Je me penche, mordillant sa lèvre inférieure avant de répondre.
— Je veux que tu me remplisses. Maintenant.
Sans attendre, il attrape ses hanches et me pénètre d’un coup de reins profond. Nous gémissons ensemble. Je commence à bouger, montant et descendant sur lui, sentant chaque centimètre me remplir parfaitement.
— Tu es tellement serrée, grogne-t-il en agrippant mes fesses. C’est incroyable.
J’accélère le rythme, mes seins rebondissant contre son torse. Il prend l’un de mes tétons entre ses dents, tirant doucement. La douleur mêlée au plaisir me fait crier.
— Plus fort, je supplie. Baise-moi plus fort.
Il bascule soudain, me plaquant sur le dos sur le canapé sans sortir de moi. Ses coups de reins deviennent puissants, profonds, faisant claquer nos peaux. Je m’accroche à son dos, plantant mes ongles dans sa chair.
— Oui, comme ça ! je crie entre deux halètements.
Sa main glisse entre nous pour caresser mon clitoris pendant qu’il me pilonne. La double stimulation me fait basculer en quelques secondes. L’orgasme me traverse comme une vague brûlante, me faisant trembler violemment autour de lui.
— Je sens que tu jouis, souffle-t-il sans ralentir. C’est tellement bon.
Je n’arrive plus à former des mots. Seuls des gémissements incohérents sortent de ma bouche. Il continue encore quelques coups puissants avant de se retirer brusquement.
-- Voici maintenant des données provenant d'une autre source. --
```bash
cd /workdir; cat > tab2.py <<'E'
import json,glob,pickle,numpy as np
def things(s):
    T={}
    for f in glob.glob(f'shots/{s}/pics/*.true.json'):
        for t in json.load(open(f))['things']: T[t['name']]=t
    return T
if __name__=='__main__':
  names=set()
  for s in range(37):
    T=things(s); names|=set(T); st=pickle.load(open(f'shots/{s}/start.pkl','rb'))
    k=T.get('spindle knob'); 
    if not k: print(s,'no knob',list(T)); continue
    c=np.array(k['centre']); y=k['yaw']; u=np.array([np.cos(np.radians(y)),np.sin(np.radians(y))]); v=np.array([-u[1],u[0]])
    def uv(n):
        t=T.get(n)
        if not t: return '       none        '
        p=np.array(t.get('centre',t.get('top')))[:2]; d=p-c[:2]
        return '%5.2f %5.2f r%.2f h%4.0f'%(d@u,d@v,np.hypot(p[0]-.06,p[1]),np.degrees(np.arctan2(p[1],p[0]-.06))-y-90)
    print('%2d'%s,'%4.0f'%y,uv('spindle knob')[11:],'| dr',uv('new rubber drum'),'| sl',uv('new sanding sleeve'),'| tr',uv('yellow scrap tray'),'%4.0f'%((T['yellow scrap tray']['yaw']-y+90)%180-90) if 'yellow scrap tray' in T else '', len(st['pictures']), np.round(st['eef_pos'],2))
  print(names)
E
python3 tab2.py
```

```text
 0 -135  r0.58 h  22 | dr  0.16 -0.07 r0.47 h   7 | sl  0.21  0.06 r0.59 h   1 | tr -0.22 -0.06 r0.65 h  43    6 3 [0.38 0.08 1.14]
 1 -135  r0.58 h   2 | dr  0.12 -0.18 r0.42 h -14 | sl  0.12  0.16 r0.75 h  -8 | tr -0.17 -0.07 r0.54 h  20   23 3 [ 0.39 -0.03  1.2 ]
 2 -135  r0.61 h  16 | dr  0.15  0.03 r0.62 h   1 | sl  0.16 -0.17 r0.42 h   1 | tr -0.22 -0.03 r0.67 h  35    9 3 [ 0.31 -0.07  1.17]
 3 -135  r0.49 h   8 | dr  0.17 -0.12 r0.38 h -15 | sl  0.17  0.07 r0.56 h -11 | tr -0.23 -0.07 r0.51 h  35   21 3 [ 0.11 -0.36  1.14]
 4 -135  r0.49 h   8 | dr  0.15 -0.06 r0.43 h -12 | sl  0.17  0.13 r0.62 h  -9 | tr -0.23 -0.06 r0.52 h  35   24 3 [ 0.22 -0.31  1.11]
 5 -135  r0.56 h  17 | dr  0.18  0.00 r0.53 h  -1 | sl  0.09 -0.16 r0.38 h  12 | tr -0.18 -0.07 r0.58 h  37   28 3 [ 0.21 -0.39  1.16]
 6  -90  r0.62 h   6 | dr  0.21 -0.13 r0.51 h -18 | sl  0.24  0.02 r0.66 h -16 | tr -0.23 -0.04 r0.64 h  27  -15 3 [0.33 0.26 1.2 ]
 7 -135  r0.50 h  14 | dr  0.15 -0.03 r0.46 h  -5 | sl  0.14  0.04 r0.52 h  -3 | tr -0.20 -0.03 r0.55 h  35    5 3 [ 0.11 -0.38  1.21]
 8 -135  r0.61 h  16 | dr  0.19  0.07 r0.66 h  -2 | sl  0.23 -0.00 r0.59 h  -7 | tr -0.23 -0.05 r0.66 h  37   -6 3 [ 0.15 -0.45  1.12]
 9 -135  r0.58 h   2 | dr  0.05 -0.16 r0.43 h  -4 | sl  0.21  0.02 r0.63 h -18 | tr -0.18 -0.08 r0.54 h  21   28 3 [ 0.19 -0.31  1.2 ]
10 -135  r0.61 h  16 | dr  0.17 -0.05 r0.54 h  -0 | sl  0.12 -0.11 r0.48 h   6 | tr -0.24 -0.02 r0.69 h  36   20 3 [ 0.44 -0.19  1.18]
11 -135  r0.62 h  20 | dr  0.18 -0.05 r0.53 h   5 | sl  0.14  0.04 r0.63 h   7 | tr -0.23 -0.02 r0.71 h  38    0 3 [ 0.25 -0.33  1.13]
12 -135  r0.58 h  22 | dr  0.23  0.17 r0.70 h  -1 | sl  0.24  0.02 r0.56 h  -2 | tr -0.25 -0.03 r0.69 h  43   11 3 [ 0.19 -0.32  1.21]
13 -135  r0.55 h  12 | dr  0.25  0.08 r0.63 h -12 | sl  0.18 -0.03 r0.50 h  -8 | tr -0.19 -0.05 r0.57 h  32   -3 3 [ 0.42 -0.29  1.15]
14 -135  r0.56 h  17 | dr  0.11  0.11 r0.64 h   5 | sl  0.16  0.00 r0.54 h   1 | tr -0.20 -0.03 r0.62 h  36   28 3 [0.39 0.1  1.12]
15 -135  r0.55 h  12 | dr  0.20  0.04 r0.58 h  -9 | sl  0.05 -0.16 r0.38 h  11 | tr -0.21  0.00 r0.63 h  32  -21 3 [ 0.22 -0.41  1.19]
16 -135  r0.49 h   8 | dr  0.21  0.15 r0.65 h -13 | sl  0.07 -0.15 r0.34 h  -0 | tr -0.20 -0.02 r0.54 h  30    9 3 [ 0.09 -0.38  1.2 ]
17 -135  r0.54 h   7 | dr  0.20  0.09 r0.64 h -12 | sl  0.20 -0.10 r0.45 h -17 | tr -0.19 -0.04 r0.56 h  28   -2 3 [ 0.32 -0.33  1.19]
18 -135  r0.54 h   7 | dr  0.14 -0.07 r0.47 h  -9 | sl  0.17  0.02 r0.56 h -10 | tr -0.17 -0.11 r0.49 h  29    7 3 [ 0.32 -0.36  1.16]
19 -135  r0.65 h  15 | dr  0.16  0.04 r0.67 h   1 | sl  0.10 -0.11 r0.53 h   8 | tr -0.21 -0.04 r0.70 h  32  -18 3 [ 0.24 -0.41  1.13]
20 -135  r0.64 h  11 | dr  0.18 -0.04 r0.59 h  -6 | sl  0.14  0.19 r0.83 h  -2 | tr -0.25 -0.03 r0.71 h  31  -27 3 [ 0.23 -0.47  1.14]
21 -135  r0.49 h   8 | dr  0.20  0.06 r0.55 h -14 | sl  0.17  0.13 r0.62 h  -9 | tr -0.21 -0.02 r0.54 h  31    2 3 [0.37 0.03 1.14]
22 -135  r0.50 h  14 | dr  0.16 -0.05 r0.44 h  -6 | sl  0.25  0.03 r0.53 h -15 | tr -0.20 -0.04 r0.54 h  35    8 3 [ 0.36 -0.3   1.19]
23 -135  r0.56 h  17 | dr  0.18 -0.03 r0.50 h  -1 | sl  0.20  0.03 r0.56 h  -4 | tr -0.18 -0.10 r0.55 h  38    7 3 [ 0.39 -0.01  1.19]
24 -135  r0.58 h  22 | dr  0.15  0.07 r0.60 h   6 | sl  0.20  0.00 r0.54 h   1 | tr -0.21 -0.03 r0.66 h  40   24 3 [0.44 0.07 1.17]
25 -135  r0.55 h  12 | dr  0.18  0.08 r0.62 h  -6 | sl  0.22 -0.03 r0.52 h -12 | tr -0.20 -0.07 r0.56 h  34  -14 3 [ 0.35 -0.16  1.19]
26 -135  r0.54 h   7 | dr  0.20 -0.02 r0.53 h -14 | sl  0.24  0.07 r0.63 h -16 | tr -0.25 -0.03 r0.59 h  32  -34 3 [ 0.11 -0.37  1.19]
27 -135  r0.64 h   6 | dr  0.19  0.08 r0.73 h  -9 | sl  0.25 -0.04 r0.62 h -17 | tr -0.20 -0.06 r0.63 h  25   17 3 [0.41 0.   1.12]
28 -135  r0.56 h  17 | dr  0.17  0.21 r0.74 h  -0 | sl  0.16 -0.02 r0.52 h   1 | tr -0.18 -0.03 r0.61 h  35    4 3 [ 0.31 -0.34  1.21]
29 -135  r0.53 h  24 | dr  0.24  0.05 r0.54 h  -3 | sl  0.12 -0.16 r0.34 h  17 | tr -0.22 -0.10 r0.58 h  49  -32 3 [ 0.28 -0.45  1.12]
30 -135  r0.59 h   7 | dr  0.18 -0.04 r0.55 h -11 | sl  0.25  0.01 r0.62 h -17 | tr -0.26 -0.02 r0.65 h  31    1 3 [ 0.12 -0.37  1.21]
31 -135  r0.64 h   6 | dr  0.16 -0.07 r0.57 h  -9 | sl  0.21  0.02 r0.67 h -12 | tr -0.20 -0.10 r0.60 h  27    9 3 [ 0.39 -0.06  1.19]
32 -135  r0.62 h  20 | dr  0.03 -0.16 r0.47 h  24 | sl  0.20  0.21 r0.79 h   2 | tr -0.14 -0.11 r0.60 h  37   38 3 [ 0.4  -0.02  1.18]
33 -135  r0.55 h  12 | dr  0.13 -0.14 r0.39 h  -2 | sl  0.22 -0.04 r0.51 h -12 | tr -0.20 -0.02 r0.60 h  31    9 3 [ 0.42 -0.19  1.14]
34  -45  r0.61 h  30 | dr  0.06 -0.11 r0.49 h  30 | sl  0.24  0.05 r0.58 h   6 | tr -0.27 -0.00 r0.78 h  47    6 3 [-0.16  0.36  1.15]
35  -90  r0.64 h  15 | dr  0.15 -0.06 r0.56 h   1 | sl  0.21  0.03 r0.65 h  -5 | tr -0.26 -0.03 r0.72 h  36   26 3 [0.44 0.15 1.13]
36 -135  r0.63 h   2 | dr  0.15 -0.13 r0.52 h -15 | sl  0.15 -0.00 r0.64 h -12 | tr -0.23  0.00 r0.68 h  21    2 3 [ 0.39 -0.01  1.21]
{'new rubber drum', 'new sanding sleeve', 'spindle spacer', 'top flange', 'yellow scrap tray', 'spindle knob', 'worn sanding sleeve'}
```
— À genoux, ordonne-t-il d’une voix rauque.
J’obéis immédiatement, ouvrant la bouche. Il se masturbe frénétiquement au-dessus de moi. Son premier jet chaud atterrit sur ma langue, puis un deuxième sur mes lèvres. Je le recueille avidement, le regardant jouir avec intensité.
Il s’effondre à côté de moi sur le canapé, le souffle court. Je passe un doigt sur ma lèvre et le porte à ma bouche, le goûtant une dernière fois. Nos regards se croisent. Un sourire complice naît sur nos visages.
— On recommence quand tu veux, murmure-t-il en m’attirant contre lui.
Je ne réponds pas. Je sais déjà que cet après-midi ne sera que le début.